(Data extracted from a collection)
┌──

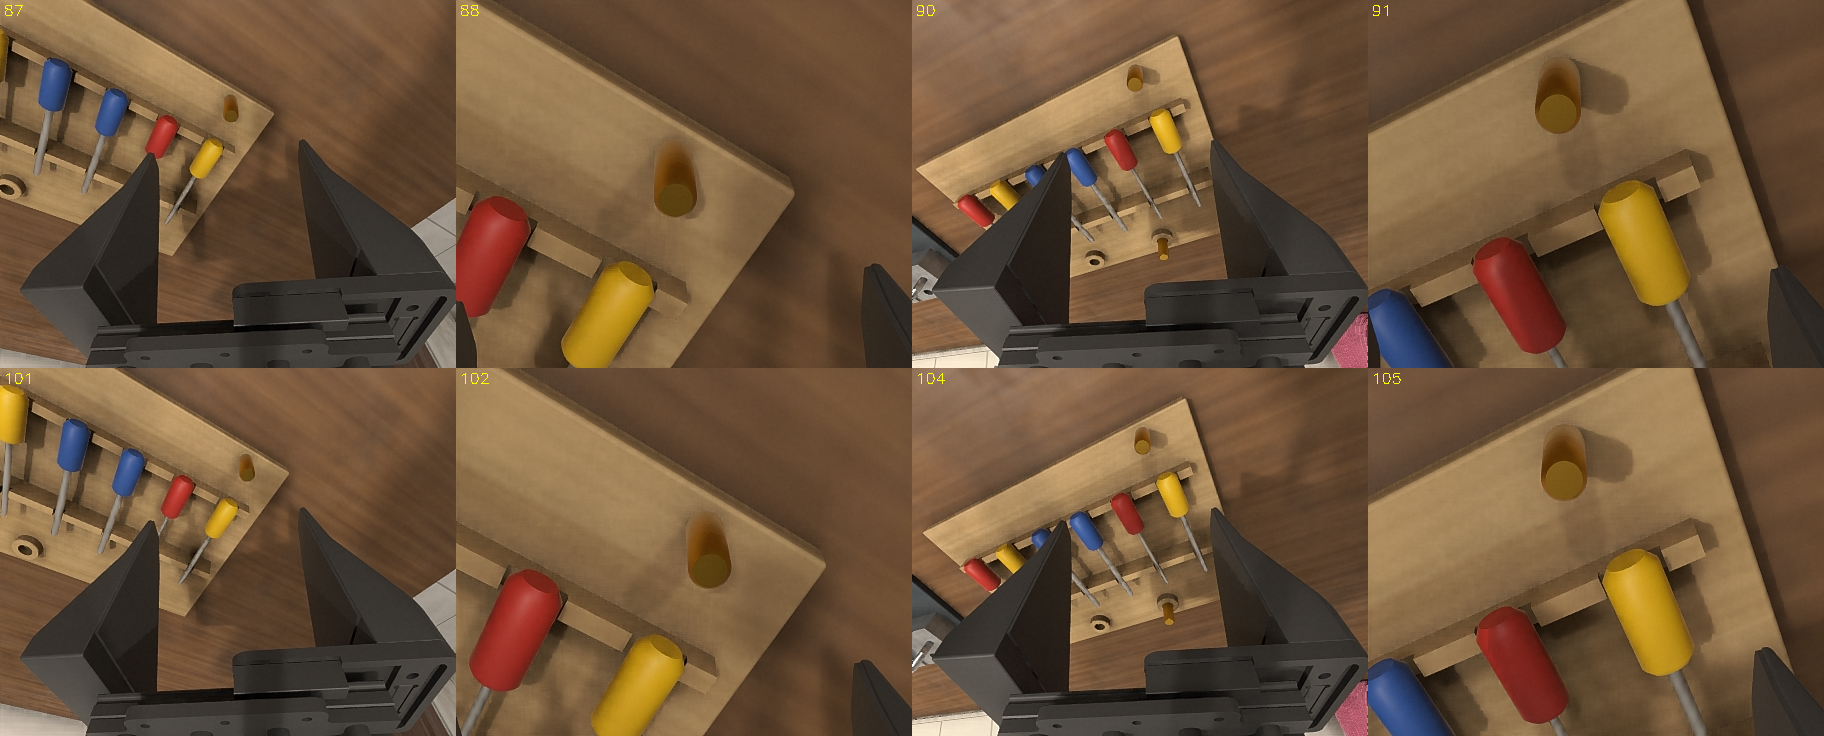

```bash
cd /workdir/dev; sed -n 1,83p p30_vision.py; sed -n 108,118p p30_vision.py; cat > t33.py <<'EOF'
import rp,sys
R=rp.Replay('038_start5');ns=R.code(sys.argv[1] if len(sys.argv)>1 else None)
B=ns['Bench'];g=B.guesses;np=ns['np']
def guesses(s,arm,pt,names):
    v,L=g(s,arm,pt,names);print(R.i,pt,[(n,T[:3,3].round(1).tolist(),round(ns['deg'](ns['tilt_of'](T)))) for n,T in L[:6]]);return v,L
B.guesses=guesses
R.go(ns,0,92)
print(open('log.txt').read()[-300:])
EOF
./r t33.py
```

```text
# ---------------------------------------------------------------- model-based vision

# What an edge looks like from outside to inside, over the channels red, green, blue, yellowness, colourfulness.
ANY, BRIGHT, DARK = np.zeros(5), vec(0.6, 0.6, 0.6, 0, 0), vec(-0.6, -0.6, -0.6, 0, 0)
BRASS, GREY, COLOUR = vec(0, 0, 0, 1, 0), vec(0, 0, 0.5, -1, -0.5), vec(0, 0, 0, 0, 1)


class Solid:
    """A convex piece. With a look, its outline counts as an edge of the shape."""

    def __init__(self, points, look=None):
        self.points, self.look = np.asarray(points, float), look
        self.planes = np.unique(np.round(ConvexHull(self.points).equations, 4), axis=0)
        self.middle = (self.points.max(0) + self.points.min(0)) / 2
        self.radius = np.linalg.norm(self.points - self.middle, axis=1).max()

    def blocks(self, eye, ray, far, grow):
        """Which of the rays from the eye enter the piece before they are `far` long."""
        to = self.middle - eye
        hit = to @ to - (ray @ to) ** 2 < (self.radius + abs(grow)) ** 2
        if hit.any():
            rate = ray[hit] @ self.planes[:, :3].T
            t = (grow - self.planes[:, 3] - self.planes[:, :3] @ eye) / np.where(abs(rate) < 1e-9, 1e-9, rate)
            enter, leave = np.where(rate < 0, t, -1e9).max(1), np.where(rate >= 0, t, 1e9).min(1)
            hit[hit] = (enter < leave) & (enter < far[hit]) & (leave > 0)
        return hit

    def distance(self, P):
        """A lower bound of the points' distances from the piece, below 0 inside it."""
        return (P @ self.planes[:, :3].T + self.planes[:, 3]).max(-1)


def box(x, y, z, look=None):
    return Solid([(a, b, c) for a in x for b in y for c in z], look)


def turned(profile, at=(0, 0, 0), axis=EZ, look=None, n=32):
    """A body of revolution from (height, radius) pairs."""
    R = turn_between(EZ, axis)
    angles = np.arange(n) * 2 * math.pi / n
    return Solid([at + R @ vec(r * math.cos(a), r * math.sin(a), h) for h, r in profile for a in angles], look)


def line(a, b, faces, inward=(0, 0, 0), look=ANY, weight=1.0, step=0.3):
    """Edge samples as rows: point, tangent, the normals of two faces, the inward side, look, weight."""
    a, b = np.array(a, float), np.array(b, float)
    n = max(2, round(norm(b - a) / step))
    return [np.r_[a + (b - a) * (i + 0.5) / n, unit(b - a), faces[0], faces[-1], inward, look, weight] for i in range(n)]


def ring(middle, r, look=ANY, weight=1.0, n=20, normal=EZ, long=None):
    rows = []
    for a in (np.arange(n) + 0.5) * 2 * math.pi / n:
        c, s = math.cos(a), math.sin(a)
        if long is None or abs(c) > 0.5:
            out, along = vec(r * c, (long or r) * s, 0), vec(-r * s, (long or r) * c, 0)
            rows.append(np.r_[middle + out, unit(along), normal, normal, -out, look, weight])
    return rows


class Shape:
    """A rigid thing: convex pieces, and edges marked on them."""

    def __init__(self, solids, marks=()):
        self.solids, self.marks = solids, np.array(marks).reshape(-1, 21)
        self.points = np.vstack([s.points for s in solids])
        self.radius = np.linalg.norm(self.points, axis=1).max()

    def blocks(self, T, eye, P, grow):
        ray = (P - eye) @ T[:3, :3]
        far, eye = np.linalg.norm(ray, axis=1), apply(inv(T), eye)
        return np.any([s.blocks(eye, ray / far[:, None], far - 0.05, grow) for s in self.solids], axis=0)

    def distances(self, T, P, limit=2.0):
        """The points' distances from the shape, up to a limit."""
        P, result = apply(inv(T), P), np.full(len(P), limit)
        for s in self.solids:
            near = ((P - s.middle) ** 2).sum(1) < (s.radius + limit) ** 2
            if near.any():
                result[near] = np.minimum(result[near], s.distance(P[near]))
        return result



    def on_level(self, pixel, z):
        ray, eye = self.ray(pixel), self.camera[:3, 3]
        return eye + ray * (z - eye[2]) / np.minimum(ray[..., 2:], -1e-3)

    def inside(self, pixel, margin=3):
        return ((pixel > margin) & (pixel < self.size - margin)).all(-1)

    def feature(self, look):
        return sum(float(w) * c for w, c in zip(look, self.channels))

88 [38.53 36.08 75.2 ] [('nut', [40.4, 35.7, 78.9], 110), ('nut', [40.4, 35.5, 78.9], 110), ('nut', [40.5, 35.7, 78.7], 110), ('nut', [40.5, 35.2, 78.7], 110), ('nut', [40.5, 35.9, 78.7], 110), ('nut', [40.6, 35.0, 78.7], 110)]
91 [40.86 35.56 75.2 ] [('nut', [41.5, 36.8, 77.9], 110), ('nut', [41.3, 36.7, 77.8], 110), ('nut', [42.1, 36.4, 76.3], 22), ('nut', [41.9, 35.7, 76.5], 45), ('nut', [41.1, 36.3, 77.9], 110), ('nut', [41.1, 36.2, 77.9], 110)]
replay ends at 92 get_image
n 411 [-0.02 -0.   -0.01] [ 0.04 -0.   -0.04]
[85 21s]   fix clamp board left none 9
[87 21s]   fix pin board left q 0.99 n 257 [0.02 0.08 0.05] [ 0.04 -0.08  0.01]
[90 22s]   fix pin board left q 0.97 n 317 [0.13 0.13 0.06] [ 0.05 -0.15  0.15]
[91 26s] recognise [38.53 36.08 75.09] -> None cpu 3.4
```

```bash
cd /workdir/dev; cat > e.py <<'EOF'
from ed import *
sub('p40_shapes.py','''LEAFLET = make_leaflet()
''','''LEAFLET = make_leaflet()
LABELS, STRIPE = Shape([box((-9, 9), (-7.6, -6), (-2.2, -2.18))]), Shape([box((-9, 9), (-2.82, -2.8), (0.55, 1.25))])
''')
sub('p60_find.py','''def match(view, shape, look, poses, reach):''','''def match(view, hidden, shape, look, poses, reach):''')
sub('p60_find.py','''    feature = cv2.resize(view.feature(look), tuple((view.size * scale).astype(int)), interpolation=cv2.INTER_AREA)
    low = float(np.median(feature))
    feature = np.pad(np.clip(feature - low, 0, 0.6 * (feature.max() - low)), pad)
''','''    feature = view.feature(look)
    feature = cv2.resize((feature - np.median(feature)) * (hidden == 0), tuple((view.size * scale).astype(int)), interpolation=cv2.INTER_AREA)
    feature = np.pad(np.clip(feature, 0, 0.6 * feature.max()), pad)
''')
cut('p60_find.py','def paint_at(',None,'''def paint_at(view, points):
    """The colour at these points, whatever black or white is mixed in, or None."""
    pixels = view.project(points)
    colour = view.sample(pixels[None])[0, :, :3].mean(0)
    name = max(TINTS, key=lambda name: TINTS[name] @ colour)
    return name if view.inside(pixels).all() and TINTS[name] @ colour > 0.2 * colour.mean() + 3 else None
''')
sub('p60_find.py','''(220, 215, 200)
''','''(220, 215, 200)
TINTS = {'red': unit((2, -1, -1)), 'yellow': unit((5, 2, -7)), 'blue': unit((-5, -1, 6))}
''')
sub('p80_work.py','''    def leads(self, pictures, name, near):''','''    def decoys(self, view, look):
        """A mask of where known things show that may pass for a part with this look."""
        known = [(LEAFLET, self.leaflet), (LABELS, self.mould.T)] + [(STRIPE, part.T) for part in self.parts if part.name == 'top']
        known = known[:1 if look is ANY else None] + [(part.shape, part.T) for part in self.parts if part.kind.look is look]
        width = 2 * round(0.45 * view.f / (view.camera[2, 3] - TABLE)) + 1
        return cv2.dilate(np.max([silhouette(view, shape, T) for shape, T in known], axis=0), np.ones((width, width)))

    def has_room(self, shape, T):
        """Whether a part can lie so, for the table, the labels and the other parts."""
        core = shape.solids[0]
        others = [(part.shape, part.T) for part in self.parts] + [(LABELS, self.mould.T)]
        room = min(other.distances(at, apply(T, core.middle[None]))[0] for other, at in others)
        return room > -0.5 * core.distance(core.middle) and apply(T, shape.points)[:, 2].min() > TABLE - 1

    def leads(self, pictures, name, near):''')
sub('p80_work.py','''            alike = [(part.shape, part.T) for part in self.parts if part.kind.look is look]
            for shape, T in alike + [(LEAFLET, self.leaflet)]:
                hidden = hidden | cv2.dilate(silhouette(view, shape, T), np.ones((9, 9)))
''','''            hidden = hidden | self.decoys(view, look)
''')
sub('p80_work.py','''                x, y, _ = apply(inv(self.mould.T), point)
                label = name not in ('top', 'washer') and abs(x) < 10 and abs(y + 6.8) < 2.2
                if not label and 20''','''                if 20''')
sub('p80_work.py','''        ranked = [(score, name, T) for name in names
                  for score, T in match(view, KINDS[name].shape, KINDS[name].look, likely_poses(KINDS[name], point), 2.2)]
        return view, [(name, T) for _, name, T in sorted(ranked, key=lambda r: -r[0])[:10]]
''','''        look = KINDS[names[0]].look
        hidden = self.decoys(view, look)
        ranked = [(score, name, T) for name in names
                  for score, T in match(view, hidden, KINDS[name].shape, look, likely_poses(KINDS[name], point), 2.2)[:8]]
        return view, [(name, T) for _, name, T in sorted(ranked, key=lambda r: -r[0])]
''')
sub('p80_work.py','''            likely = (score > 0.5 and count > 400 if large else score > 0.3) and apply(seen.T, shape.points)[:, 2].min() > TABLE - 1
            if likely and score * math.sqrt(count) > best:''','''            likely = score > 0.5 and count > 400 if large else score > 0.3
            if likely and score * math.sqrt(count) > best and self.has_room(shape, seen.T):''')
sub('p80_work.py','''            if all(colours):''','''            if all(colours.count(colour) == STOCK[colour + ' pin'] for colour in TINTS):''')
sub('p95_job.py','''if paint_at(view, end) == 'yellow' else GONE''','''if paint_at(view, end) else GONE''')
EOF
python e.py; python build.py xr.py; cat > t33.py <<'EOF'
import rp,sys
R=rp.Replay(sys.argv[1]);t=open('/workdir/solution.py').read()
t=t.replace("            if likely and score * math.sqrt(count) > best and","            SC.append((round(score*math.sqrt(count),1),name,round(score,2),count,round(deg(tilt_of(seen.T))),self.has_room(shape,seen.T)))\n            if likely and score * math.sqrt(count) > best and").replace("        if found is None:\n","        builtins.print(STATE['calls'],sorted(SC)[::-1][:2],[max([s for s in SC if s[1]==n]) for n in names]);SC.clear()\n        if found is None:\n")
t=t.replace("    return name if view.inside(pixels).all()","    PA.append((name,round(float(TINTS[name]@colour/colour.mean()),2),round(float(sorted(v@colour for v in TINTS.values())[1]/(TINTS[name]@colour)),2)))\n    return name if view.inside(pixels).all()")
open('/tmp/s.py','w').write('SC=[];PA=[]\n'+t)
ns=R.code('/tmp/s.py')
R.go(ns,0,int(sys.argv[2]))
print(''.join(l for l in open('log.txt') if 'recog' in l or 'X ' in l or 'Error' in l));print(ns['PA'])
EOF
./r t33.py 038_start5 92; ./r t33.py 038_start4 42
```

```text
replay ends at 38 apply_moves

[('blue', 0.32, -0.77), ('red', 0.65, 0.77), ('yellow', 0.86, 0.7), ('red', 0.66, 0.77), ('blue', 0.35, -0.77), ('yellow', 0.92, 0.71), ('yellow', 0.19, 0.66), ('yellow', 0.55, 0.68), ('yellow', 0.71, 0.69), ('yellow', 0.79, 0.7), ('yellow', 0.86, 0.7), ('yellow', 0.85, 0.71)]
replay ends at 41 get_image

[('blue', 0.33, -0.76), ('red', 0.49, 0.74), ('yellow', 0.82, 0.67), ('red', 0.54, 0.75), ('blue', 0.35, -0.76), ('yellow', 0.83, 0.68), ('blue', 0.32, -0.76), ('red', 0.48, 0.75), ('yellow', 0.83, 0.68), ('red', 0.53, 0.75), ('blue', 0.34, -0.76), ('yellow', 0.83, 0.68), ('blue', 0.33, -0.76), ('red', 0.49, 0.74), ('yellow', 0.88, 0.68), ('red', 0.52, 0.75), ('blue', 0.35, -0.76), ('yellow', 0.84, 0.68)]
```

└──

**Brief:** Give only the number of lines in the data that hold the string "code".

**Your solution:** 2